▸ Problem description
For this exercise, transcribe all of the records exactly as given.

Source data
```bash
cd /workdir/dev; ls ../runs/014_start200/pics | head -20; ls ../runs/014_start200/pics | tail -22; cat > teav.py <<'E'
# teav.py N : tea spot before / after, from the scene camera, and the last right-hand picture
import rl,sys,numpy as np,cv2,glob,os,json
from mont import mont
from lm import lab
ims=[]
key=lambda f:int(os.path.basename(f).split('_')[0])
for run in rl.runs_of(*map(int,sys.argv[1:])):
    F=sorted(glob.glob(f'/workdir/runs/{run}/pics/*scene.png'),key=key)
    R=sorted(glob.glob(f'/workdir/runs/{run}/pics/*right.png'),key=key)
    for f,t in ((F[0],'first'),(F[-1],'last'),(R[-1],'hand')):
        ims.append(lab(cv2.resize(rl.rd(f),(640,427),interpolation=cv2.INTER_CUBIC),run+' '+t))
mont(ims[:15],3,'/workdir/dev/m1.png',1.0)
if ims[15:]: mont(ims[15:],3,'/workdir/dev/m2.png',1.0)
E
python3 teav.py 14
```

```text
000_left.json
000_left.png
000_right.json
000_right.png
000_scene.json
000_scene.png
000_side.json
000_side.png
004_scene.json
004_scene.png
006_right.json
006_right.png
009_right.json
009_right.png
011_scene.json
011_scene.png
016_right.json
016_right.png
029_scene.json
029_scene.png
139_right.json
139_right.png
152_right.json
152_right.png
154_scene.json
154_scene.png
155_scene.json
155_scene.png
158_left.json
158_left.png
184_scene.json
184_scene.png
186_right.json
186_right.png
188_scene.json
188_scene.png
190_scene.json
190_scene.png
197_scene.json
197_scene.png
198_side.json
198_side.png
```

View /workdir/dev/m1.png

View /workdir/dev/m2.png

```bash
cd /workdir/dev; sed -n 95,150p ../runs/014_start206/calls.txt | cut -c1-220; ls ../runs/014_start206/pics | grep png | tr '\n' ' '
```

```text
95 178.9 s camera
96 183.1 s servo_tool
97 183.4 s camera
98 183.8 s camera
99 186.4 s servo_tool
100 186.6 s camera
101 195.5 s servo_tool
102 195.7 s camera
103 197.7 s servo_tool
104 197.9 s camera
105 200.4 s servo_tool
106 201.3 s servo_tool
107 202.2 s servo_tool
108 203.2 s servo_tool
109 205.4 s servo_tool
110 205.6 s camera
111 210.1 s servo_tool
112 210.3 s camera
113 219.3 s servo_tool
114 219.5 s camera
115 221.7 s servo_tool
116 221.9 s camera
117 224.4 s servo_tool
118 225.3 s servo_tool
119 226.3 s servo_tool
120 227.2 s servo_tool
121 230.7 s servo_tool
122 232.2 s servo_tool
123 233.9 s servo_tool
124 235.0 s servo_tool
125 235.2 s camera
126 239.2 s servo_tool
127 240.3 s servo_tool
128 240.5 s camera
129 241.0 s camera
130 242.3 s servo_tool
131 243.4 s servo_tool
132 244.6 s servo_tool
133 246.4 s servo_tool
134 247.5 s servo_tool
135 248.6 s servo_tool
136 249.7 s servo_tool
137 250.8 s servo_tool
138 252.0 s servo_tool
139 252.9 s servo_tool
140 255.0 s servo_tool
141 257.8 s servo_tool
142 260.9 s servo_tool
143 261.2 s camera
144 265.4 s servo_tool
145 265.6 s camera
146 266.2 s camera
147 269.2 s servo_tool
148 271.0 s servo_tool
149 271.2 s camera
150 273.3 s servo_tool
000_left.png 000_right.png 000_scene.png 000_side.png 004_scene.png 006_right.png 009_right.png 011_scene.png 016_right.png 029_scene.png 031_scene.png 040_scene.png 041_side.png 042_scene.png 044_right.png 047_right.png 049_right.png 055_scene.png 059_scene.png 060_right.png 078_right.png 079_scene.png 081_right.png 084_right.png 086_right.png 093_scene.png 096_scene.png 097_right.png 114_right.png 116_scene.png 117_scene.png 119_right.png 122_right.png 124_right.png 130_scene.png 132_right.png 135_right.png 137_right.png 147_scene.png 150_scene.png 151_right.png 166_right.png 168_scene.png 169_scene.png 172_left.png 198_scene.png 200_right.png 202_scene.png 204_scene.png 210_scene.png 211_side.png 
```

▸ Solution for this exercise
```bash
cd /workdir/dev; ls ../runs/014_start200/pics | head -20; ls ../runs/014_start200/pics | tail -22; cat > teav.py <<'E'
# teav.py N : tea spot before / after, from the scene camera, and the last right-hand picture
import rl,sys,numpy as np,cv2,glob,os,json
from mont import mont
from lm import lab
ims=[]
key=lambda f:int(os.path.basename(f).split('_')[0])
for run in rl.runs_of(*map(int,sys.argv[1:])):
    F=sorted(glob.glob(f'/workdir/runs/{run}/pics/*scene.png'),key=key)
    R=sorted(glob.glob(f'/workdir/runs/{run}/pics/*right.png'),key=key)
    for f,t in ((F[0],'first'),(F[-1],'last'),(R[-1],'hand')):
        ims.append(lab(cv2.resize(rl.rd(f),(640,427),interpolation=cv2.INTER_CUBIC),run+' '+t))
mont(ims[:15],3,'/workdir/dev/m1.png',1.0)
if ims[15:]: mont(ims[15:],3,'/workdir/dev/m2.png',1.0)
E
python3 teav.py 14
```

```text
000_left.json
000_left.png
000_right.json
000_right.png
000_scene.json
000_scene.png
000_side.json
000_side.png
004_scene.json
004_scene.png
006_right.json
006_right.png
009_right.json
009_right.png
011_scene.json
011_scene.png
016_right.json
016_right.png
029_scene.json
029_scene.png
139_right.json
139_right.png
152_right.json
152_right.png
154_scene.json
154_scene.png
155_scene.json
155_scene.png
158_left.json
158_left.png
184_scene.json
184_scene.png
186_right.json
186_right.png
188_scene.json
188_scene.png
190_scene.json
190_scene.png
197_scene.json
197_scene.png
198_side.json
198_side.png
```

View /workdir/dev/m1.png

View /workdir/dev/m2.png

```bash
cd /workdir/dev; sed -n 95,150p ../runs/014_start206/calls.txt | cut -c1-220; ls ../runs/014_start206/pics | grep png | tr '\n' ' '
```

```text
95 178.9 s camera
96 183.1 s servo_tool
97 183.4 s camera
98 183.8 s camera
99 186.4 s servo_tool
100 186.6 s camera
101 195.5 s servo_tool
102 195.7 s camera
103 197.7 s servo_tool
104 197.9 s camera
105 200.4 s servo_tool
106 201.3 s servo_tool
107 202.2 s servo_tool
108 203.2 s servo_tool
109 205.4 s servo_tool
110 205.6 s camera
111 210.1 s servo_tool
112 210.3 s camera
113 219.3 s servo_tool
114 219.5 s camera
115 221.7 s servo_tool
116 221.9 s camera
117 224.4 s servo_tool
118 225.3 s servo_tool
119 226.3 s servo_tool
120 227.2 s servo_tool
121 230.7 s servo_tool
122 232.2 s servo_tool
123 233.9 s servo_tool
124 235.0 s servo_tool
125 235.2 s camera
126 239.2 s servo_tool
127 240.3 s servo_tool
128 240.5 s camera
129 241.0 s camera
130 242.3 s servo_tool
131 243.4 s servo_tool
132 244.6 s servo_tool
133 246.4 s servo_tool
134 247.5 s servo_tool
135 248.6 s servo_tool
136 249.7 s servo_tool
137 250.8 s servo_tool
138 252.0 s servo_tool
139 252.9 s servo_tool
140 255.0 s servo_tool
141 257.8 s servo_tool
142 260.9 s servo_tool
143 261.2 s camera
144 265.4 s servo_tool
145 265.6 s camera
146 266.2 s camera
147 269.2 s servo_tool
148 271.0 s servo_tool
149 271.2 s camera
150 273.3 s servo_tool
000_left.png 000_right.png 000_scene.png 000_side.png 004_scene.png 006_right.png 009_right.png 011_scene.png 016_right.png 029_scene.png 031_scene.png 040_scene.png 041_side.png 042_scene.png 044_right.png 047_right.png 049_right.png 055_scene.png 059_scene.png 060_right.png 078_right.png 079_scene.png 081_right.png 084_right.png 086_right.png 093_scene.png 096_scene.png 097_right.png 114_right.png 116_scene.png 117_scene.png 119_right.png 122_right.png 124_right.png 130_scene.png 132_right.png 135_right.png 137_right.png 147_scene.png 150_scene.png 151_right.png 166_right.png 168_scene.png 169_scene.png 172_left.png 198_scene.png 200_right.png 202_scene.png 204_scene.png 210_scene.png 211_side.png 
```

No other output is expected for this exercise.